A set of handcuffs is pictured.
San Diego, California – After nearly seven years on the run, federal authorities say Rosa De Arcos is finally back in a San Diego courtroom.
The alleged drug trafficker, who fled to Mexico in 2018, was extradited to the United States last Friday and arraigned on a four-count federal indictment accusing her of importing and conspiring to distribute methamphetamine, fentanyl, and cocaine.
De Arcos’s case dates back to May 2017, when she was arrested for allegedly concealing more than 34 pounds of fentanyl in her Jeep Wrangler. At the time, prosecutors objected to her release, but she was granted bond. What she didn’t know, according to court records, was that law enforcement had already intercepted wiretap conversations between her, co-defendant Maria Elena Urena Cervantes, and others discussing earlier drug shipments — including meth and cocaine seized in January of that year.

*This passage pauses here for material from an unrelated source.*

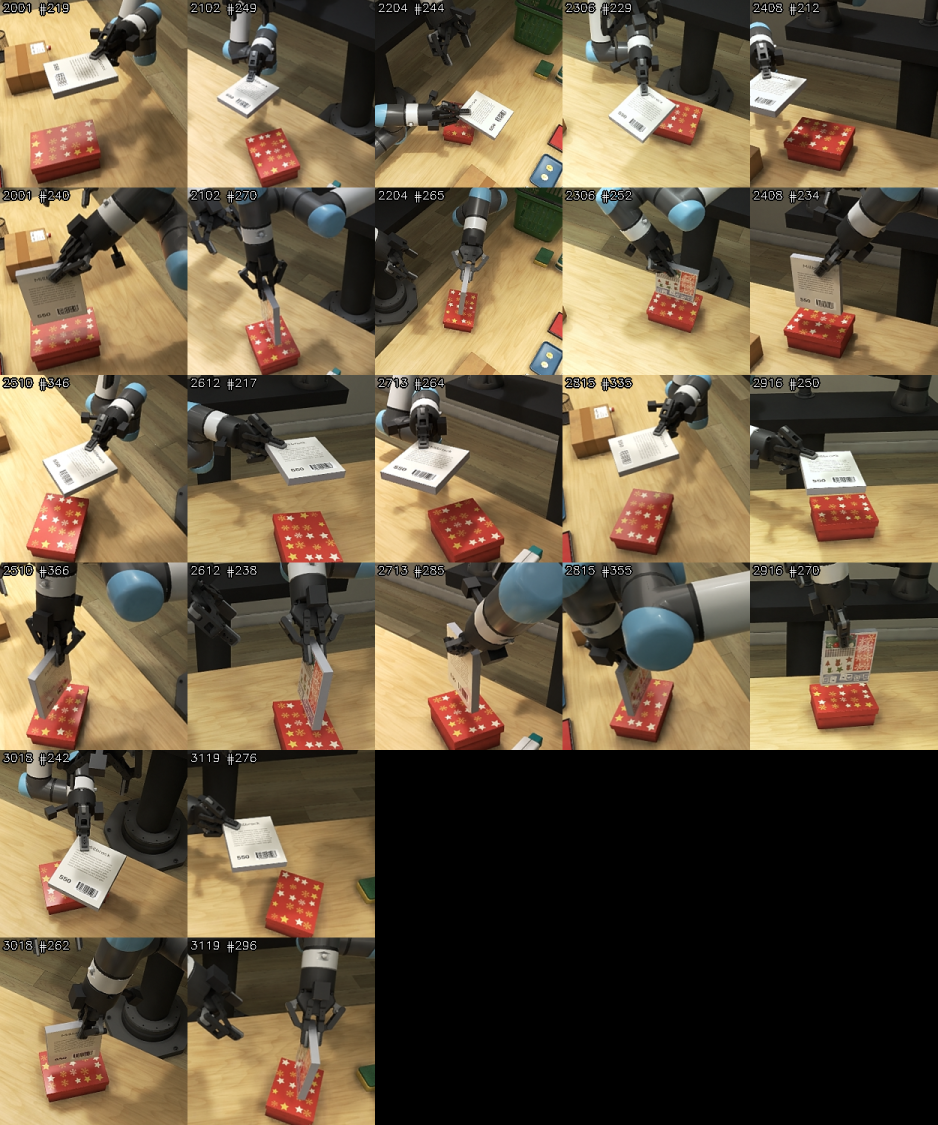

Urena was arrested later in 2017, also released on bond, and the two women made several court appearances before both vanished in November 2018. They missed a scheduled status hearing just weeks before their trial was to begin, prompting a judge to issue no-bail arrest warrants. The U.S. moved to forfeit their bonds, and by December of that year, a grand jury had added bail-jumping charges to their indictments.
Federal prosecutors spent years trying to track them down. Urena resurfaced first — arrested in Mexico in September 2023, extradited that December, and pleading guilty this past July to drug trafficking alongside De Arcos. Her sentencing is set for December 15, 2025.
De Arcos proved harder to find. She remained a fugitive until April 2025, when she was finally arrested in Mexico. Four months later, she was flown back to the U.S. to face the charges she skipped out on nearly seven years earlier.
Her next court date is a status hearing scheduled for August 25 before U.S. District Judge Thomas J. Whelan.
The case is being prosecuted by Assistant U.S. Attorneys Joseph Orabona and Shauna Prewitt, with the Justice Department’s Office of International Affairs assisting in securing De Arcos’s arrest and extradition.
If convicted, De Arcos faces the possibility of decades in prison — a stark turn for someone who, for years, managed to slip past the reach of the law. Now, with both defendants back in U.S. custody, prosecutors appear ready to finish the case they started before the two vanished into Mexico.